結成直後の有志による演奏を聴き、第1回ファミリーコンサート、第1回定期演奏会から、このオケの成長を見守ってきた私としましては、りゅーとぴあで演奏する姿を前にして、感慨深く感じました。
子育てする親の気持ちの如く、オケの成長を実感し、ついにここまで来たか!という驚きと喜びで胸がいっぱいになり、目には涙がこみ上げてきました。
私のように毎年北区まで遠征しているファンは別にして、客席は北区フィルを初めて聴く人が多かったものと思いましたが、その実力に驚いたのではないでしょうか。

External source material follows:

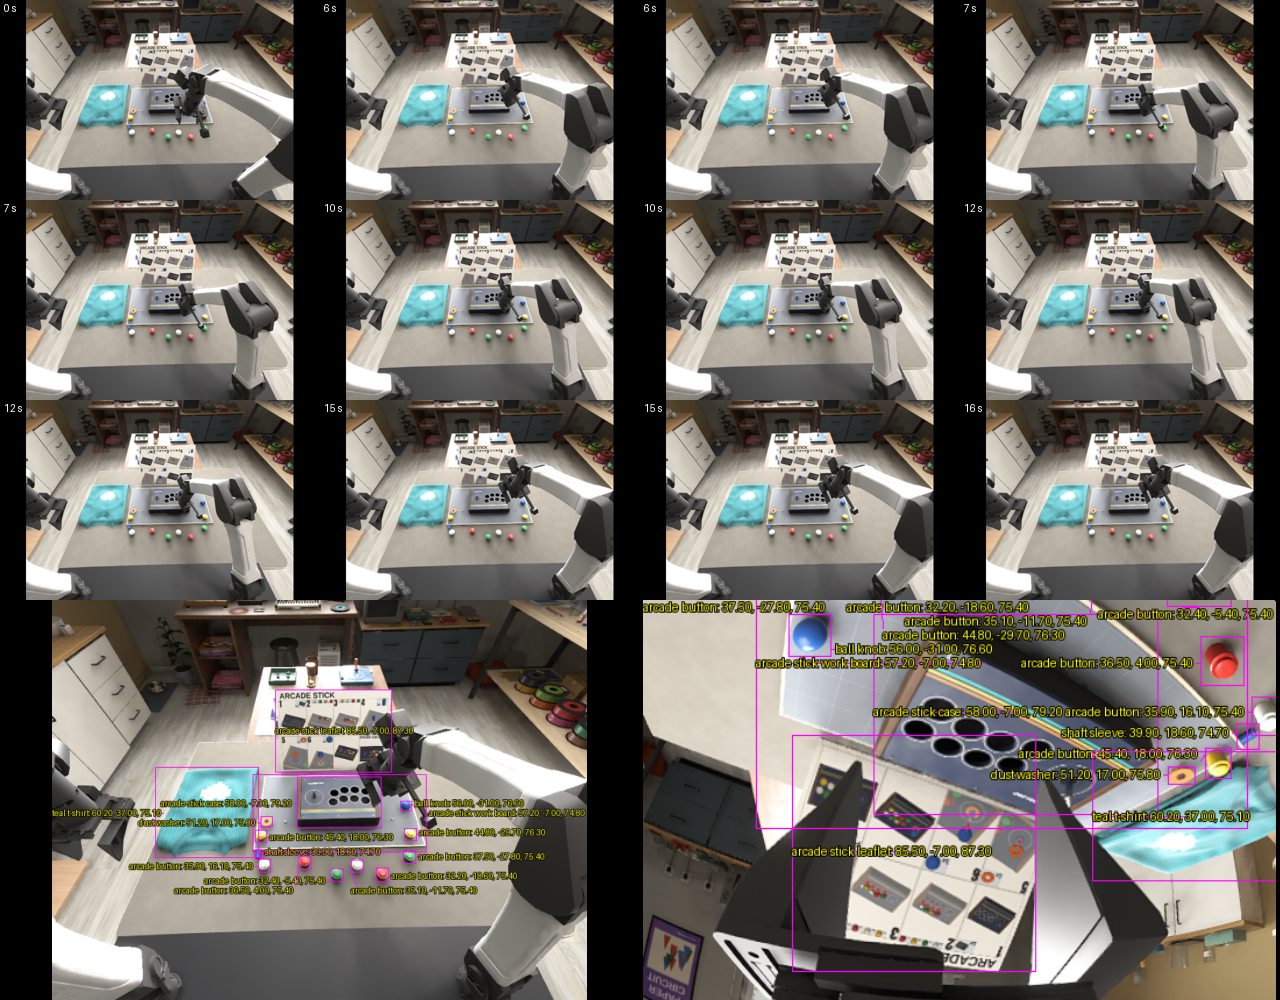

中央区の皆さんは、アマオケといえば長い歴史を誇る潟響ばかり思い浮かべるのではないかと思いますが、北区フィルの魅力と実力をまざまざと見せつけてくれたものと思います。
結成してまだ10数年というのに、ここまで急速に成長し、今後のさらなる活躍を確信して、コンサートホールを出ました。
朝からたくさんの演奏を聴きましたが、最後を素晴らしい演奏で終わることができて良かったです。歩き回って足腰は疲れましたが、心地よい疲労です。